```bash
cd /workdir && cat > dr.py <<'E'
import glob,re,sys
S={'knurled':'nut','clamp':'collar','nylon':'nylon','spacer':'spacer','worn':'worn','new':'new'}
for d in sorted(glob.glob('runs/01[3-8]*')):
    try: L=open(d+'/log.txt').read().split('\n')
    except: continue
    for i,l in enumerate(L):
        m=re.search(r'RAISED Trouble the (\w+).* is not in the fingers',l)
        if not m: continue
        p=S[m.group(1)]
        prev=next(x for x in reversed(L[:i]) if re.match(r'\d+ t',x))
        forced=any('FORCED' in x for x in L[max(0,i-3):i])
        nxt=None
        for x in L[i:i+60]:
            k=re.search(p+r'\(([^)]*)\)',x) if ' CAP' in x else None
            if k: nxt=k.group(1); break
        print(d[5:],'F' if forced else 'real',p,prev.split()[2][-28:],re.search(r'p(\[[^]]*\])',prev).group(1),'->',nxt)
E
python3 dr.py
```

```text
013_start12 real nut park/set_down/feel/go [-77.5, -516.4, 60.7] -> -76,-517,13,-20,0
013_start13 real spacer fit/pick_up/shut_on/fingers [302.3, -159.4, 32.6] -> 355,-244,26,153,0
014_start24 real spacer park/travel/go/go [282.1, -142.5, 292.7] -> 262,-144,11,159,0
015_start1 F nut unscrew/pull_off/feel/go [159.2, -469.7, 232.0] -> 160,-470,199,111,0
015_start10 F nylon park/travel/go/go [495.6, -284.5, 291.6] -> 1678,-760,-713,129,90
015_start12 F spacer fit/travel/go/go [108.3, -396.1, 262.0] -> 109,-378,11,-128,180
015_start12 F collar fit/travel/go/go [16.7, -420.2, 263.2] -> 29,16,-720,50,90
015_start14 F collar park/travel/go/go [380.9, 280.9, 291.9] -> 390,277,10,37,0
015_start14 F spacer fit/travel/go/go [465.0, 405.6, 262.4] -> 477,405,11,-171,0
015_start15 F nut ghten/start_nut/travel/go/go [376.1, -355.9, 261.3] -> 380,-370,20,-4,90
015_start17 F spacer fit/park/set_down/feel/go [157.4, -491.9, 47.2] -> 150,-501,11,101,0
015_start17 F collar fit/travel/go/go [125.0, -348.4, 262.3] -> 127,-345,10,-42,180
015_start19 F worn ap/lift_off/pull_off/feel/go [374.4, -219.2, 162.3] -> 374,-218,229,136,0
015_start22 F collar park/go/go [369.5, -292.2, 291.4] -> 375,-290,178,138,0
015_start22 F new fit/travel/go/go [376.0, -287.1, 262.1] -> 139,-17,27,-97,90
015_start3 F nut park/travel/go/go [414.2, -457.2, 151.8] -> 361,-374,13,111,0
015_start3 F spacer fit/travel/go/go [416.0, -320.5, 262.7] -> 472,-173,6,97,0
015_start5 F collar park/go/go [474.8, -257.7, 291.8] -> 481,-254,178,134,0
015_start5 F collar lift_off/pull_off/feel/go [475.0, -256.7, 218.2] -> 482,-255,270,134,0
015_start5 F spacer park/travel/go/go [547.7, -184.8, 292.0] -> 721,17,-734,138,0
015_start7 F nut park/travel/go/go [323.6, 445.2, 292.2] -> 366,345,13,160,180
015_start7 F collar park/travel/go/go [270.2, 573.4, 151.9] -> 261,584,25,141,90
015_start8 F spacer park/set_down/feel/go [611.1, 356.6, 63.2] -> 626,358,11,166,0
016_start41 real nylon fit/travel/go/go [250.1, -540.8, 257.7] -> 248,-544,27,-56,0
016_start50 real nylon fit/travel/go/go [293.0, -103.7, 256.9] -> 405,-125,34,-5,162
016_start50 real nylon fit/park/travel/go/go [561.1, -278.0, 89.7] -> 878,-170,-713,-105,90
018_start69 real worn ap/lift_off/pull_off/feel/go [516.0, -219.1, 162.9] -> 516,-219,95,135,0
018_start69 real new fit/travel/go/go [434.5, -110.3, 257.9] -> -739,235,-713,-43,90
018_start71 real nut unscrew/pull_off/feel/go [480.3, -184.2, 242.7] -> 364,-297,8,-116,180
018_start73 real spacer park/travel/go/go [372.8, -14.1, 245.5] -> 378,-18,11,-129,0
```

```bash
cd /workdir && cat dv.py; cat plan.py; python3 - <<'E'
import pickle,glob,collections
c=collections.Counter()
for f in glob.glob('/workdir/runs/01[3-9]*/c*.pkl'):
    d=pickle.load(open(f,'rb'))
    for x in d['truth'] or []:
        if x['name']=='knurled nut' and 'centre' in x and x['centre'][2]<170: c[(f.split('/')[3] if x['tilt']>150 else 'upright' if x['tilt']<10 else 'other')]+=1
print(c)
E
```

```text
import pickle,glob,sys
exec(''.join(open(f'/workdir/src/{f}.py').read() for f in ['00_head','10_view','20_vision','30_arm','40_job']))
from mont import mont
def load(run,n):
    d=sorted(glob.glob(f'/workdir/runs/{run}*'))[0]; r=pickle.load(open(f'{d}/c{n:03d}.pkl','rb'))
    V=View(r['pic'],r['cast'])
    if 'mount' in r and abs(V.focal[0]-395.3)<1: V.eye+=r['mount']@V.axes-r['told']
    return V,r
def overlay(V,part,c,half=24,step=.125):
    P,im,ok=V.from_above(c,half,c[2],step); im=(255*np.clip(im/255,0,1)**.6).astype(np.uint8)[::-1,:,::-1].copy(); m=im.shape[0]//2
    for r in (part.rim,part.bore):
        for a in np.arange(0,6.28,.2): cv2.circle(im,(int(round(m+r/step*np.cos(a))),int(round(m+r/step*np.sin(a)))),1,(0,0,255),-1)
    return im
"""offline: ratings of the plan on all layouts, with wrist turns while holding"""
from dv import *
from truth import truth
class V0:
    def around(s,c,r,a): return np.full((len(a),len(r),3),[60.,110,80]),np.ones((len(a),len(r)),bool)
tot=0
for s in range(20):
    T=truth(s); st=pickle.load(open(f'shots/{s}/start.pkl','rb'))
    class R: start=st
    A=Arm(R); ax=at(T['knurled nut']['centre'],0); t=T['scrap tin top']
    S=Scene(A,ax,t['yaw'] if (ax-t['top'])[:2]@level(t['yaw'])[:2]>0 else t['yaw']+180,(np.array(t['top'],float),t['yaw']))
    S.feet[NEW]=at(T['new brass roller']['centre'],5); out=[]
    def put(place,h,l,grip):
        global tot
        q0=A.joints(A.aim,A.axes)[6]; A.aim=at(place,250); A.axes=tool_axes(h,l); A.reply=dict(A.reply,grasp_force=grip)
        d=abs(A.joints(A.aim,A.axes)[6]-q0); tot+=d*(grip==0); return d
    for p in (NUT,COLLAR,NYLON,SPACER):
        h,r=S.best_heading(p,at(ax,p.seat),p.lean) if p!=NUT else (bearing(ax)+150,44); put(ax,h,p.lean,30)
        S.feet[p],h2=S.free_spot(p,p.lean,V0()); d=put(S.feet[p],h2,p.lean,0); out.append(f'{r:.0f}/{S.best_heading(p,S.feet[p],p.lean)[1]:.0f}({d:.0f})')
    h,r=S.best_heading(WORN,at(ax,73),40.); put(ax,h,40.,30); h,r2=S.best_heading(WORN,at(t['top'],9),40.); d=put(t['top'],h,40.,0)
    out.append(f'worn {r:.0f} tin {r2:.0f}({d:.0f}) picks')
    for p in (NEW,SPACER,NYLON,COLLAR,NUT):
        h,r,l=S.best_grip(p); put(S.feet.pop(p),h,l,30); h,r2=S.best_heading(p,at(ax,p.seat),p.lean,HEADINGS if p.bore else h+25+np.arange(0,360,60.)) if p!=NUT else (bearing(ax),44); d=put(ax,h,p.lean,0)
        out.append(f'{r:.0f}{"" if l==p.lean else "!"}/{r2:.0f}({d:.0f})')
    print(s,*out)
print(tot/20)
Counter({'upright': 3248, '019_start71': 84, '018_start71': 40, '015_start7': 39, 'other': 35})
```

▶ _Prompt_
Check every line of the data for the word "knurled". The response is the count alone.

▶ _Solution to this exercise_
3